Seasonal Acclimation of Constitutive Immunity in Gopher Tortoises Gopherus polyphemus.

Studies have suggested a role for natural seasonal change to drive patterns of disease, especially within ectothermic vertebrates. In light of recent climate change, it is important to understand baseline disease resistance in a seasonal context to further understand the role that changes in seasonal weather patterns may have in increasing disease frequency. Herein we found support for the seasonal acclimation hypothesis in Gopherus polyphemus (gopher tortoise), which indicated that natural seasonal variation causes differences in baseline immune function across seasonal acclimation states.
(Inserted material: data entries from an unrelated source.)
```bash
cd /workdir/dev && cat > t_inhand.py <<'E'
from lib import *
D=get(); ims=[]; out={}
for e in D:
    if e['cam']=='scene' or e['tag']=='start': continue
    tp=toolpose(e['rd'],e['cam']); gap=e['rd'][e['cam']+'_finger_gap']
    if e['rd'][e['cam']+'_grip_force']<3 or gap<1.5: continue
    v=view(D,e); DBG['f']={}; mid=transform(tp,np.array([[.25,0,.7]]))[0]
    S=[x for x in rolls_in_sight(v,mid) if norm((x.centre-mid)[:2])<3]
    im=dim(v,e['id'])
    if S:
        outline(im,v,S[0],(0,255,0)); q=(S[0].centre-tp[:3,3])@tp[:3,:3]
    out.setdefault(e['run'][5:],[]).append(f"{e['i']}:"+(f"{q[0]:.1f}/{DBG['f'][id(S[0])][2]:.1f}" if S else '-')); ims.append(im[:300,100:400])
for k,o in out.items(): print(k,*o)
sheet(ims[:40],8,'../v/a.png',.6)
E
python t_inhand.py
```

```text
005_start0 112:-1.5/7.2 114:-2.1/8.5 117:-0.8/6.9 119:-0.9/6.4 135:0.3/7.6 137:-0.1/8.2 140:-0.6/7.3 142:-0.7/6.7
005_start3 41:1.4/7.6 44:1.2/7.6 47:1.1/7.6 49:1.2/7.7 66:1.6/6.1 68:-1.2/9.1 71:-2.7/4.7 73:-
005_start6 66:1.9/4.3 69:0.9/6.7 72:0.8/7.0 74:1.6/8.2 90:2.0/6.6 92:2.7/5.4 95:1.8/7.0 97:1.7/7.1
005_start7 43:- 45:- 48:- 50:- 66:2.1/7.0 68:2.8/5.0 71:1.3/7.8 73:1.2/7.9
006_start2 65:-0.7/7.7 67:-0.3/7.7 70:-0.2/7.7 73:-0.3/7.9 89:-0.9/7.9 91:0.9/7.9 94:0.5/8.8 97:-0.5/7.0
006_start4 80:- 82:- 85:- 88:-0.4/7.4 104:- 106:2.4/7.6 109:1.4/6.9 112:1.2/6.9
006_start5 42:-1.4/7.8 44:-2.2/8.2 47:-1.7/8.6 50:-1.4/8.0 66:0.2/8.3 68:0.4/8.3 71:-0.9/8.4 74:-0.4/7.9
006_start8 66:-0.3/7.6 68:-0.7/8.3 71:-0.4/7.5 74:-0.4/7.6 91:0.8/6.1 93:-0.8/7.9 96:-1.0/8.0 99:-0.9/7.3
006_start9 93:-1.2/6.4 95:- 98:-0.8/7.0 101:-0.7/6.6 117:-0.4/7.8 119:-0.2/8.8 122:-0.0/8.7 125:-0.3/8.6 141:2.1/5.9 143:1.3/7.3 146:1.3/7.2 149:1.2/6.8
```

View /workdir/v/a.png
We found that an innate immune parameter, bactericidal ability (BA), was significantly elevated in the summer (P < 0.00001). Circulating leukocyte profiles varied significantly among seasons, with heterophils and monocytes increased (P = 0.00019 and P = 0.0001, respectively) and lymphocytes decreased (P < 0.00001) during winter. We assayed baseline glucocorticoid concentration (e.g., corticosterone [CORT]) across seasons and sampling conditions to test whether CORT drove the seasonal pattern in immunological acclimation. CORT was significantly lowest during winter and in animals temporarily maintained in seminatural conditions. These changes in CORT occurred independently of the immunological adjustments, suggesting that the seasonal pattern of immunity was not mediated by CORT secretion. The reduction in lymphocytes and BA and also BA during winter suggest that seasonal acclimation is likely a restraint on energetic output when temperature is low and physiological performance is thermally constrained. While these parameters were reduced in winter, the increase in heterophils and monocytes may indicate a compensatory immune adjustment to increase the number of innate phagocytic cells.